You can’t stop staring at your kid. I ain’t lyin’. I’d wake up two or three times a night and look at her and get close to make sure she was still breathing. Then I’d look over at Rhonda. And I’d think: This is what it means to be a family. I have a family of my own.
My thoughts turned in other directions, too. I realized I had to get serious now. This tiny little girl depended on me. And my wife depended on me. And they were going to depend on me for a long time to come. But that made me feel good inside. It was a challe
nge, and I accepted the challenge. This was what life was about. This was the cycle of life, beginning all over again, right here in my own home.
Things at work were going pretty well, too. I had just made the union, plus my grandpa was getting ready to retire. I was going to be cleaning the building solo.
From time to time, this other old fella, Charlie, would come over and keep us company. He was a friend of my grandpa’s and was getting ready to retire himself. He was in charge of the coolants for the big machines. I thought that might pay better than mopping floors, plus it seemed to take some real skill, so after my grandpa retired I asked Charlie about it and he said he’d be happy to show me.
It was quite a job. Charlie had about six buckets of coolants, which he mixed himself. Had to keep the balance just right. And when you fed the coolant into the machines, you had to watch the levels. Too much would smother the motor and conk it the hell out.

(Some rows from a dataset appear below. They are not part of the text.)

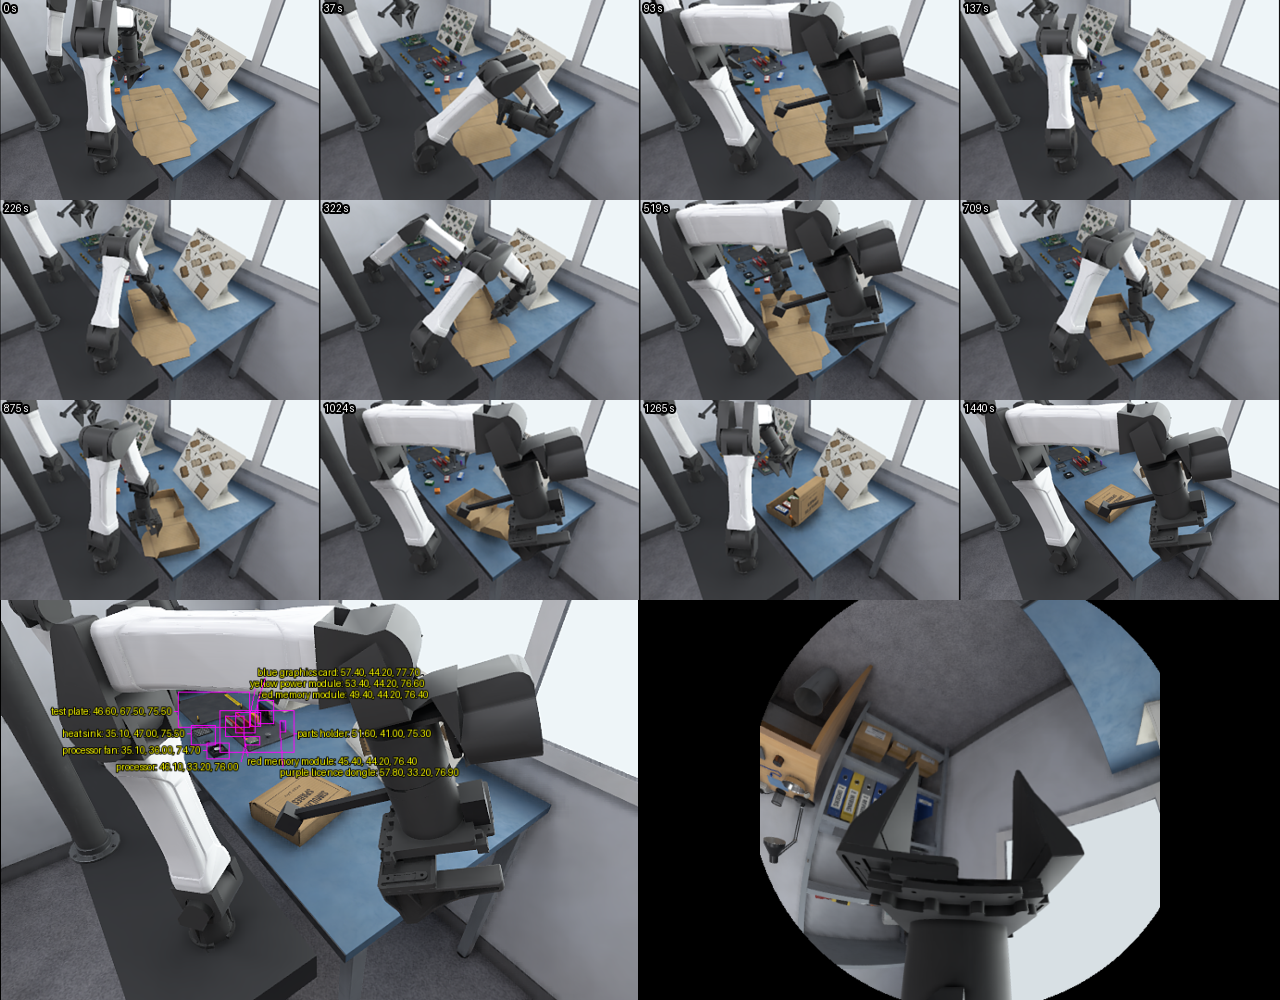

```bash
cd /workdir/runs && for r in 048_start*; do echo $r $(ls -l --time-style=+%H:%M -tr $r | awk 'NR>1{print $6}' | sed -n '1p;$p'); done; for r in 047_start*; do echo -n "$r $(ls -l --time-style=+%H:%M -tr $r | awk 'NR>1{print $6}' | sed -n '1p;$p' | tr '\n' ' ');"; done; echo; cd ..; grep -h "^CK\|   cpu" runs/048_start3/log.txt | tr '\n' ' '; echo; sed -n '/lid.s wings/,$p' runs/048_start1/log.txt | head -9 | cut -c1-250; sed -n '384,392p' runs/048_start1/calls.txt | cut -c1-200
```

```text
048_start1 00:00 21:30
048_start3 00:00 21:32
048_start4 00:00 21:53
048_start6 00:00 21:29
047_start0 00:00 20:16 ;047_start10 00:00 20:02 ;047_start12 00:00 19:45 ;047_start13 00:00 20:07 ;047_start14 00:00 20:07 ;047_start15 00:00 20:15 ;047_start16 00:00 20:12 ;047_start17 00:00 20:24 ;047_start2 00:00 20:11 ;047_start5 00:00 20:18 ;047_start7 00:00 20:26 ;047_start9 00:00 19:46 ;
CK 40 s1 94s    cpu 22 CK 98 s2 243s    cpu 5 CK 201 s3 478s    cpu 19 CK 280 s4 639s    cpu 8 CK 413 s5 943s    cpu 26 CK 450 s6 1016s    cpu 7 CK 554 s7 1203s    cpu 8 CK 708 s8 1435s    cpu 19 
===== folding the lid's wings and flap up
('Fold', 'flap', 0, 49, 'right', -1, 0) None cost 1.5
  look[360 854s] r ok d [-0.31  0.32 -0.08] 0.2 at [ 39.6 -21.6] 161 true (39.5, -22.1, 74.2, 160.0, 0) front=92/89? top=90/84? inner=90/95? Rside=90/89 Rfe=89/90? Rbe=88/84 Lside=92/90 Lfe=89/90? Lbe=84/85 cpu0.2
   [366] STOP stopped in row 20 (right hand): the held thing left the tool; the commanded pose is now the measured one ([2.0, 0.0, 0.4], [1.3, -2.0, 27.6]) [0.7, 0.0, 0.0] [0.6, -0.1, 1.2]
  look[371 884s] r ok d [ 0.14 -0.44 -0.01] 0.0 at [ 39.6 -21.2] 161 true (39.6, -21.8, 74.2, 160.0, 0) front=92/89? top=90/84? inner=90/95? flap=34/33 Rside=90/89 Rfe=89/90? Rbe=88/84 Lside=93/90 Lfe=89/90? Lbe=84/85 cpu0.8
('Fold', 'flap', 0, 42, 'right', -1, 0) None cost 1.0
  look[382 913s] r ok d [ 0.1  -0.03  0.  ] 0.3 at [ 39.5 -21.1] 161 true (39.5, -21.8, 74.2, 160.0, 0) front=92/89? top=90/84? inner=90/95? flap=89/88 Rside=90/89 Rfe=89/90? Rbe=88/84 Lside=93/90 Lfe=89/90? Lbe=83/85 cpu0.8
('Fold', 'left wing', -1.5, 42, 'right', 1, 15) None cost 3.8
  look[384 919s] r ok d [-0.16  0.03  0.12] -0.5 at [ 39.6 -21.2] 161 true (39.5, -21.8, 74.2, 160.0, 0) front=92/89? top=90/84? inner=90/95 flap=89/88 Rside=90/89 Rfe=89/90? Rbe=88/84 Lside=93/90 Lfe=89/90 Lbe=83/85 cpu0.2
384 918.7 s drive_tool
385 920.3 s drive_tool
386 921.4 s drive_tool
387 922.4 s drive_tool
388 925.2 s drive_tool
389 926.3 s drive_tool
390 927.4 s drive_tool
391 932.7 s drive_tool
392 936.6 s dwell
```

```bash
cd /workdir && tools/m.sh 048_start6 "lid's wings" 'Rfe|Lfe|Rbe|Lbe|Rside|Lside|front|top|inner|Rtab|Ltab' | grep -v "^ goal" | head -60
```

But I paid attention and got the hang of it pretty quick.
“You a smart boy, Bernard,” Charlie told me. “I don’t know why Thurman kept saying you was a fool.”
“That’s just the way my grandpa is,” I said, smiling. “He can’t help himself. He’s always been that way.”
Charlie thought about this for a moment, cocked his head, looked at me. “Old people don’t change,” he said. “We sewn into our skins for life. Maybe it’s Thurman’s way of telling you he loves you.”
Maybe.
Got home that night and—speak of the devil—phone rang as I came through the door. Grandpa Thurman was on the line. “Beanie,” he said. “Got bad news.”
“What’s that?”
“Your father passed.”
“Huh?”
“Your father passed. He gone. Passed away. Lord took him.”
Still sayin’ everything four times, snorting and wheezing. “Service Saturday. Two P.M.”